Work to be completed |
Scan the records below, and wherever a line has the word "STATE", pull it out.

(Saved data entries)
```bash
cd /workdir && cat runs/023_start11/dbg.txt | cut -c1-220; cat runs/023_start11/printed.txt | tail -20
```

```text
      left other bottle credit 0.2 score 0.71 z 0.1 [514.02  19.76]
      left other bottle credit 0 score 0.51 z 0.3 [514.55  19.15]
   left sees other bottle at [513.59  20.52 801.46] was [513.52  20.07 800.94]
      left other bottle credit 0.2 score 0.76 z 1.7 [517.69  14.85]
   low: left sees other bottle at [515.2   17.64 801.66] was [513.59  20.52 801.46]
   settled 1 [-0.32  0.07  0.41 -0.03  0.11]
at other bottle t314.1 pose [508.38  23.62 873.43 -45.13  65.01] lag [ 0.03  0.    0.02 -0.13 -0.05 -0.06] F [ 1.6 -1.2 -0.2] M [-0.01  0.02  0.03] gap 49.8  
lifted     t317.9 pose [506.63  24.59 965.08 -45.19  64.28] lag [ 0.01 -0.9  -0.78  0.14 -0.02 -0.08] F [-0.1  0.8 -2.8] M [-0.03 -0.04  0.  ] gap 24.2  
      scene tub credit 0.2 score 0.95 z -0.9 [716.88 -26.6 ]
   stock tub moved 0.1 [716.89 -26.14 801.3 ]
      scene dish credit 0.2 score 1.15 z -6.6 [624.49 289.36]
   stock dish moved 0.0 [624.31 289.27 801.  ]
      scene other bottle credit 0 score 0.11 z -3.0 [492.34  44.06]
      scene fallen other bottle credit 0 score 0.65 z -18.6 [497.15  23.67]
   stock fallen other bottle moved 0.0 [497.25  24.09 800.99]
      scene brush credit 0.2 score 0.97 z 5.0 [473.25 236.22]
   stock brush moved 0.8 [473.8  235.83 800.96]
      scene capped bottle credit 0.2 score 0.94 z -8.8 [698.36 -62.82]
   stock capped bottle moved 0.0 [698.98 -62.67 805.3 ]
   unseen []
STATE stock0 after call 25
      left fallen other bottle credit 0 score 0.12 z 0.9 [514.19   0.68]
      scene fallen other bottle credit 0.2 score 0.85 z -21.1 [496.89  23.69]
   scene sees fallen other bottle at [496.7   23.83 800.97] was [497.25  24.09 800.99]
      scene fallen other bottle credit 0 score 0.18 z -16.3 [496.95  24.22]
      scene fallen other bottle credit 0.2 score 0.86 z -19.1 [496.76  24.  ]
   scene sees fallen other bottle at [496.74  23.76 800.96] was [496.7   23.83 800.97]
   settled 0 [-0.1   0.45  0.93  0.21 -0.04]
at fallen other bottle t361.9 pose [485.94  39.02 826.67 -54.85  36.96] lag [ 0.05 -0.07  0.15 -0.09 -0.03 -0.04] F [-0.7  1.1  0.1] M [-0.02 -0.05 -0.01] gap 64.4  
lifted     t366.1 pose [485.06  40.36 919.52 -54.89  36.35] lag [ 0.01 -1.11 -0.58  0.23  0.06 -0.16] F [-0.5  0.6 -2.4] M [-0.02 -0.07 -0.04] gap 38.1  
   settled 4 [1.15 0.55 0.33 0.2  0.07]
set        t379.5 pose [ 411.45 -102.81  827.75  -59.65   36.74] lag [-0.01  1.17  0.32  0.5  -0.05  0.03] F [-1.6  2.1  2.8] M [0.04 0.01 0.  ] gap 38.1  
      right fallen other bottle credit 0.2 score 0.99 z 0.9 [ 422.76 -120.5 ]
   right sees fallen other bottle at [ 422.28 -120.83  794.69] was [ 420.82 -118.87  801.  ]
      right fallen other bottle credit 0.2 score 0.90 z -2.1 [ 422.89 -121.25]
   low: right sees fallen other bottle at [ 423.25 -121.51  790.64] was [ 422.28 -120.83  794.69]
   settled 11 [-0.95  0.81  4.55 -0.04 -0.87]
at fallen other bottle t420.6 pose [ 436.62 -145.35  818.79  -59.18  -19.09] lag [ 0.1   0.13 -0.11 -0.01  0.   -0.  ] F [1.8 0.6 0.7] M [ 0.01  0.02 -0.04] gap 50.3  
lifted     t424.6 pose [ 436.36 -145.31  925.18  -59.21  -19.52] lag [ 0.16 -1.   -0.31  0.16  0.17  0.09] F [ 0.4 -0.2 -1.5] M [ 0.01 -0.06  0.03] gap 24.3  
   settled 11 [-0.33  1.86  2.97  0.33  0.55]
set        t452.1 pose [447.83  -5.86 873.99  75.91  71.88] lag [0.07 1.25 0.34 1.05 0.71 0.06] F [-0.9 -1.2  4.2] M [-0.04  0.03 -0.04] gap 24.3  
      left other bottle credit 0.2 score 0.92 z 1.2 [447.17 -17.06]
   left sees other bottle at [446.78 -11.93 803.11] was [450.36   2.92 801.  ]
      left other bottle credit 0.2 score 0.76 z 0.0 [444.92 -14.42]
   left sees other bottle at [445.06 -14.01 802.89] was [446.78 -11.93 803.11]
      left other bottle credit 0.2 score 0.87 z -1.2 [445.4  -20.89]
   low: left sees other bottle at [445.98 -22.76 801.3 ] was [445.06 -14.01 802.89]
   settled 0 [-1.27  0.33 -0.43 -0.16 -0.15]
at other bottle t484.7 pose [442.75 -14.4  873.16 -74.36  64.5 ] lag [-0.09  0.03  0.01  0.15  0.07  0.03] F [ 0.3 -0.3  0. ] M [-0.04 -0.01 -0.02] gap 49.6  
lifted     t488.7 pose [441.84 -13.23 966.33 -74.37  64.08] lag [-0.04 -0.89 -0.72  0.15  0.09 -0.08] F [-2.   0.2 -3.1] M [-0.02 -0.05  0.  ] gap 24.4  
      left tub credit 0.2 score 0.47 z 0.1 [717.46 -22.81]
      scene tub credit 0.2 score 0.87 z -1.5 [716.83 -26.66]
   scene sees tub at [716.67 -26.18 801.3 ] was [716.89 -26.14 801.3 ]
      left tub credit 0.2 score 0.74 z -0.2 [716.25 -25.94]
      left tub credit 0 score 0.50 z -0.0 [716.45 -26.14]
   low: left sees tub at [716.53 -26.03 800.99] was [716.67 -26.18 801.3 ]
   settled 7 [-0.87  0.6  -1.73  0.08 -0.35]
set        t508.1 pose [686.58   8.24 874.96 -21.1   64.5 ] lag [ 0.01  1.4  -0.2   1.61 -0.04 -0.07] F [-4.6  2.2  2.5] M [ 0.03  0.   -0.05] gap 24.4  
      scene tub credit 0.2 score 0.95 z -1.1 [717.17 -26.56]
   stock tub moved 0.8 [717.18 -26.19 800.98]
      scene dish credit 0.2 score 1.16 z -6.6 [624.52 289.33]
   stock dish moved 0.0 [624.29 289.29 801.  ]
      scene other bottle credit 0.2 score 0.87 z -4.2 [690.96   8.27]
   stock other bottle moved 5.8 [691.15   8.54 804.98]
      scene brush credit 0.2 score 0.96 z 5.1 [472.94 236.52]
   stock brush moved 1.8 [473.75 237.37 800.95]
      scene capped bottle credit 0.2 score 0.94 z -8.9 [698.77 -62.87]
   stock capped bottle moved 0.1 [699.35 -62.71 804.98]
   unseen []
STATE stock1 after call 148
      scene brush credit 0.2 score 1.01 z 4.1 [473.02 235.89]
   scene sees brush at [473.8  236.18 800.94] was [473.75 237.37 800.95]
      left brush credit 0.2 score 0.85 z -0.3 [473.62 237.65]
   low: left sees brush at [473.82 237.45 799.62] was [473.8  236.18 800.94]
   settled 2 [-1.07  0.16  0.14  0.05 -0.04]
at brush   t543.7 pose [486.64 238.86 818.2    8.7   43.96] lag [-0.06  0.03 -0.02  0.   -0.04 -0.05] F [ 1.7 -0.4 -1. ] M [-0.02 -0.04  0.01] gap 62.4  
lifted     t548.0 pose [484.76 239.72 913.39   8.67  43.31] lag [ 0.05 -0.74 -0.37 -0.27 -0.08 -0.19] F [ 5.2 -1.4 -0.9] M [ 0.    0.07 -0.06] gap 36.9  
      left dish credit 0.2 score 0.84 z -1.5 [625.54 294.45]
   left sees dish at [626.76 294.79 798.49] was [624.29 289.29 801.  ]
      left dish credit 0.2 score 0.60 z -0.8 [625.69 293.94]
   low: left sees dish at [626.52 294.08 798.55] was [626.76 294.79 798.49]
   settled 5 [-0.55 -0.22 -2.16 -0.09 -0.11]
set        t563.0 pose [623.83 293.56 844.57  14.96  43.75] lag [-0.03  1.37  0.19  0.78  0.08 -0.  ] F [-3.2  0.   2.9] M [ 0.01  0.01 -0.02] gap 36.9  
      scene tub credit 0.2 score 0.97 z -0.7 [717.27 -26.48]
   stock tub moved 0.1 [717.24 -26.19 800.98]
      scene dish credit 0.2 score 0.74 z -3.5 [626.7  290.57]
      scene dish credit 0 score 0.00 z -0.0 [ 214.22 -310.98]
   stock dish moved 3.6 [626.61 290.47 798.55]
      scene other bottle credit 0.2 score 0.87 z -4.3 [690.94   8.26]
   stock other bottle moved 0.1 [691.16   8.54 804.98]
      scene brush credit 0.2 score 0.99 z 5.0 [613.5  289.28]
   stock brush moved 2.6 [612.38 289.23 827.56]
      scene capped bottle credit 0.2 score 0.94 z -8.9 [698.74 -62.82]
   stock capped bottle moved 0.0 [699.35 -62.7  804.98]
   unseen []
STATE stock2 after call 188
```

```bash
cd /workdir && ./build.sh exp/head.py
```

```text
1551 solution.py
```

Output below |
STATE stock0 after call 25
STATE stock1 after call 148
STATE stock2 after call 188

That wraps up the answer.